The increase in portal blood flow is another important component contributing to portal hypertension. There is significant evidence suggesting that the increase in portal blood flow is due not only to splanchnic vasodilation but also to an enlargement of the splanchnic vascular tree caused by angiogenesis. 7, 28, 29 Therefore, we anticipated that the significant inhibition of angiogenesis promoted by SU11248 in this anatomic region might translate into a significant decrease in portal blood flow.

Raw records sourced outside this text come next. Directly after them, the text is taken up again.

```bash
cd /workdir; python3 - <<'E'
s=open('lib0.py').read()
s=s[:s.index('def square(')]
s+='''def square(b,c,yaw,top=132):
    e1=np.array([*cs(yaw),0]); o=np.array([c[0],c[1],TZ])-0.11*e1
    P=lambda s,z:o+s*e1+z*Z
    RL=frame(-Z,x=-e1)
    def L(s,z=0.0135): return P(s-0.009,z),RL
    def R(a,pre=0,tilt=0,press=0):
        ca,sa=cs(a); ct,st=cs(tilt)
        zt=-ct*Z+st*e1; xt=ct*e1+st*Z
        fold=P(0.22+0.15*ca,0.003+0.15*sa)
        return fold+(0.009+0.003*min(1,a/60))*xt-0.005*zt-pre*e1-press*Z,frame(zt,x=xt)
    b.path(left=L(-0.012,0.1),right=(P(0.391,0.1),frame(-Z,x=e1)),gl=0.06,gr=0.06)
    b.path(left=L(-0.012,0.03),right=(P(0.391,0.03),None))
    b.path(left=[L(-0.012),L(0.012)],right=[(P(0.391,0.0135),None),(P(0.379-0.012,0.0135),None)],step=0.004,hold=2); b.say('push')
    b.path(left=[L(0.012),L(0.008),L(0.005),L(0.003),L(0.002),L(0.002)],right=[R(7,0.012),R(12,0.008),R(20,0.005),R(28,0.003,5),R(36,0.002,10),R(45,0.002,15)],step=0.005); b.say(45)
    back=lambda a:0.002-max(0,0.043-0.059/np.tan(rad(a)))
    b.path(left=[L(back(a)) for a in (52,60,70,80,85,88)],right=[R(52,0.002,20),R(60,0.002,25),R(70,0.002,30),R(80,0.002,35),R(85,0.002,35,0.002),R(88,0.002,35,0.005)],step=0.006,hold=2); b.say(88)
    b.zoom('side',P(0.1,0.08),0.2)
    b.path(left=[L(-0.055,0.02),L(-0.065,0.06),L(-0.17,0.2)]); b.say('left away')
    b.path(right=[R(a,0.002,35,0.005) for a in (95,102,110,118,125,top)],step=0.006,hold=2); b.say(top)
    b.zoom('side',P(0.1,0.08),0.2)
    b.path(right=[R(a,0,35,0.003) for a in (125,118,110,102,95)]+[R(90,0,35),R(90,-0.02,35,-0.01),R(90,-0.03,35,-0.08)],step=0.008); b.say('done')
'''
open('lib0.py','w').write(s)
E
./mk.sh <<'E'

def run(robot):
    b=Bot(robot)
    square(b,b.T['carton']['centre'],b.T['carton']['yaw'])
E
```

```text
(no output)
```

In conclusion, this study demonstrates that therapies with several molecular targets against angiogenesis, inflammation, and fibrosis might be beneficial in the treatment of cirrhosis. The advantage of using multitargeted inhibitors such as SU11248 is further supported by the observation that SU5416, which is similar to SU11248 but exclusively targets VEGFRs, failed to modify portal pressure in the experimental model of partial portal vein ligation. 30 This discrepancy may be explained by the lack of specificity of SU5416 for targeting PDGFR compared with the multitargeting capability of SU11248.